Ну и пусть! Всё равно зарождающееся божество расправится с ним. Так ли важно, будет наглый балбес сожжен или прожеван?

Вот только Создание внезапно утратило к нему всякий интерес. Оно, застыв, склонилось к земле, насколько позволила громоздкая туша, и голова его нависла над валяющейся там вещицей. Над крохотным кинжалом.

Зверское обжорство и клокочущая злоба отступают на пару шагов под натиском любопытства. Одержимая изучает несъедобную железку, не сводя глаз, – никак не возьмёт в толк, отчего та кажется ему такой важной. Такой… ценной.

Да, не сводя глаз: Гаухолс слишком далеко, ему не разглядеть, но под завесой волос, налипших на лицо Создания, из глазниц только что прорезались два новых ока. Они удивленно разинул во всю ширь, и их застилают слёзы. Не чёрные: прозрачные, человеческие.

Зримый образ утеса, людей и кинжала, напомнивший ей, что в жизни, помимо страшащей мерзости и истощающей боли, есть нечто ещё.

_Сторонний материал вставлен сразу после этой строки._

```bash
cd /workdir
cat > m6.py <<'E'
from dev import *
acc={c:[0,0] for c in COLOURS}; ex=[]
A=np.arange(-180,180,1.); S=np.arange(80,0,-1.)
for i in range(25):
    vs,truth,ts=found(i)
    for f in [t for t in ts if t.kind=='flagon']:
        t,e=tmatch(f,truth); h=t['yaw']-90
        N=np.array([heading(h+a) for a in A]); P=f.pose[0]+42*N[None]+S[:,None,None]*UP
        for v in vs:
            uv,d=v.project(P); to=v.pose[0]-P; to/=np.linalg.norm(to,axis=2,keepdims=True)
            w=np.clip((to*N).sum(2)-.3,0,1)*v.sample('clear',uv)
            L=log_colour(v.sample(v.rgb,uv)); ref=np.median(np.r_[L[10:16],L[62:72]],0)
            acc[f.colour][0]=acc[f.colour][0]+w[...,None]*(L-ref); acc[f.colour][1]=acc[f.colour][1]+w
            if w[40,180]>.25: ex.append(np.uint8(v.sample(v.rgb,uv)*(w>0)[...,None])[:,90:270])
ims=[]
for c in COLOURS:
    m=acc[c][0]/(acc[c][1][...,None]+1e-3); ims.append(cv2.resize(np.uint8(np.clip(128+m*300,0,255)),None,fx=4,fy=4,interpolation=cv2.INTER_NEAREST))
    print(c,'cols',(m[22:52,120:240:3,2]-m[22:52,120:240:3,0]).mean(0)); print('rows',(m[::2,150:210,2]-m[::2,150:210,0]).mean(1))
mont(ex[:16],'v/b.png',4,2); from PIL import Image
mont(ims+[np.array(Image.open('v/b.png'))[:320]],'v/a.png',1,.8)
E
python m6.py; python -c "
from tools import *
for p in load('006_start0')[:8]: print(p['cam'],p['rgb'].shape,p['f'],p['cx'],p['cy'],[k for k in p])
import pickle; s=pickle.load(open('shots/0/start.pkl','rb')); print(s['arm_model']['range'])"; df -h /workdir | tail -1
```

Или, по крайней мере, было.

Так странно. Тьма полагала, что она вычистила сознание Хозяина ото всего, кроме лейтмотива, а нет. Душа человека – потёмки… Как бы то ни было, мысли-рудименты должны вскоре отмереть. Преображение почти окончено. Тьма подождёт.

Внимание перескакивает с кинжала на того, кто нанёс удар. Распластанный искалеченный смертный, которого она чуть не отправил на тот свет.